British Gas apologizes after customers were left without heating or hot water for weeks

British Gas apologizes after hundreds of thousands of customers paying an extra £14 a month were left without heat or hot water for WEEKS – amid backlash over boss STILL working from home

  • Many customers of British Gas’ HomeCare scheme have been left without heating
  • British Gas has promised to improve its service, citing Covid-related staff shortages
  • Temperatures are expected to drop to 21.2F in parts of the UK this weekend










British Gas has apologized after hundreds of thousands of customers complained about its failure to repair and service their broken boilers this winter.

Many of the 3.4 million customers paying an extra £14 a month for the HomeCare scheme, which provides breakdown cover and annual service, have been without heat or hot water for weeks due to delays and call cancellations.

Customers have been left out in the cold as temperatures are expected to drop as low as 21.2F (-6C) in parts of the country this weekend, with snowfall expected in the North.

British Gas, which has recently come under fire for its flexible work-from-home policy, has promised to improve its service, blaming Covid-related staff shortages and strikes.

British Gas has apologized after tens of thousands of customers complained about its failure to repair and service their broken boilers this winter

“We have identified where the problems are and are taking the right steps to resolve them,” a spokesperson told The Daily Telegraph.

“Our customers are the most important thing.

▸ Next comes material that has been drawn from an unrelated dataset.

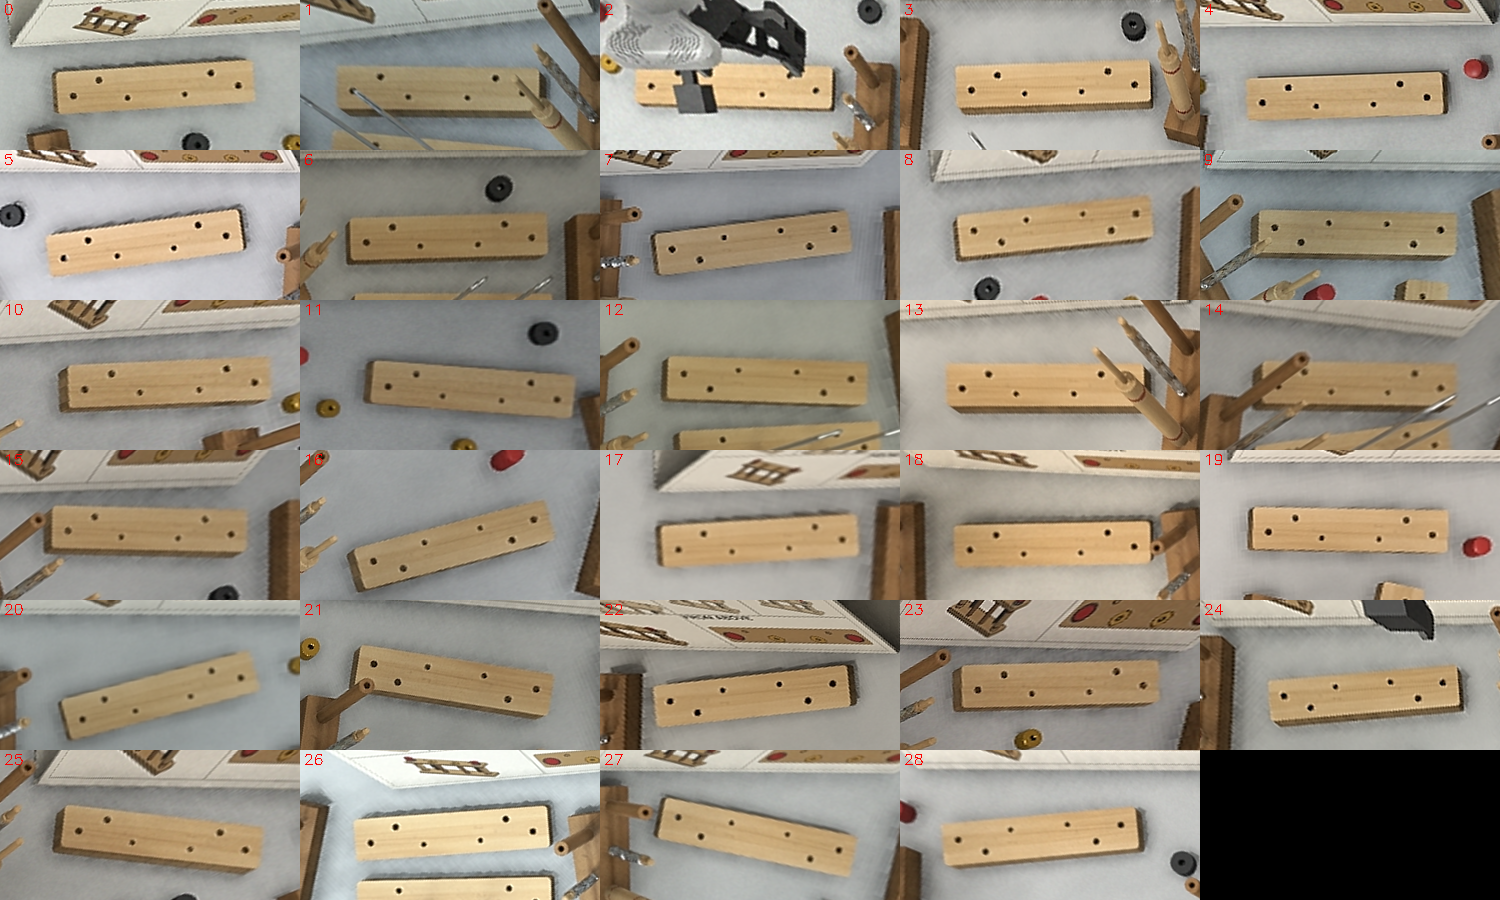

We are sorry and trust us we will get better.

The Financial Conduct Authority (FCA) has issued a warning to British Gas about this.

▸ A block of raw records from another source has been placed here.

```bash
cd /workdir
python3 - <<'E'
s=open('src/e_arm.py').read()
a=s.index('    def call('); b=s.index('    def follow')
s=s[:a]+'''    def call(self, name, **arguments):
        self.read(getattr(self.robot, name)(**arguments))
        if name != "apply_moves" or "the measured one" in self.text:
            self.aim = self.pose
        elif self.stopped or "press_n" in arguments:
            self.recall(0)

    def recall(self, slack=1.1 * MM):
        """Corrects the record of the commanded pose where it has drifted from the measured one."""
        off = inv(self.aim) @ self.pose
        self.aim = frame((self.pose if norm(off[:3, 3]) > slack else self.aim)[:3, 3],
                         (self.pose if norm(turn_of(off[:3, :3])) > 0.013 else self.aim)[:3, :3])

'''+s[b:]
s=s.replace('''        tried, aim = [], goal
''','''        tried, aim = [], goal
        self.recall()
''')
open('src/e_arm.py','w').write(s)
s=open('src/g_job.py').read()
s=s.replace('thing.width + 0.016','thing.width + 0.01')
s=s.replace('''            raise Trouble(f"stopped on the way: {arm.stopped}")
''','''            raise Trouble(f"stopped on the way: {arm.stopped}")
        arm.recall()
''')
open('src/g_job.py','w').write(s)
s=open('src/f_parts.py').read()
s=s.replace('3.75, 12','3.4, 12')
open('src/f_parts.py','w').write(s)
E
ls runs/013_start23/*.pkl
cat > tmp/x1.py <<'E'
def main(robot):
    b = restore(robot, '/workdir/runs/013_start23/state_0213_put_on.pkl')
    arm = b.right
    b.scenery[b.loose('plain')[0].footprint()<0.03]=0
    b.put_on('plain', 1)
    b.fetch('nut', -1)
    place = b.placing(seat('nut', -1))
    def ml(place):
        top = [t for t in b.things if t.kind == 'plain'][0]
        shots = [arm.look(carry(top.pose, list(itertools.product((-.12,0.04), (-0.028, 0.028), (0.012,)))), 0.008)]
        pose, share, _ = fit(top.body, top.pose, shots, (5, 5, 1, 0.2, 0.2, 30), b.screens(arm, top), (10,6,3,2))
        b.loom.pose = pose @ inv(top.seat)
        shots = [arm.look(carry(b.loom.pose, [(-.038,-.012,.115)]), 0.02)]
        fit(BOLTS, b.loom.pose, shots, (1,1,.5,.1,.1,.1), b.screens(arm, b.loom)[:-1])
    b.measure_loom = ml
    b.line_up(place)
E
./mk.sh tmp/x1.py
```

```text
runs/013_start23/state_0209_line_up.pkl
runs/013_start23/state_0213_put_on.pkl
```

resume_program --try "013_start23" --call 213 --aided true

A spokesperson said: “We are aware of the issues and are working with the business to ensure they are resolved as quickly as possible and customers are treated fairly.”

It comes as Chris O’Shea, chief executive of Centrica, owner of British Gas, is still working from home amid the national energy crisis and soaring customer complaints.

Chris O'Shea, chief executive of Centrica, owner of British Gas, is still working from home amid the national energy crisis and soaring customer complaints

Chris O’Shea, chief executive of Centrica, owner of British Gas, is still working from home amid the national energy crisis and soaring customer complaints

He told the Daily Mail earlier this week that he would not be returning to the office five days a week despite work from home guidelines ending last month.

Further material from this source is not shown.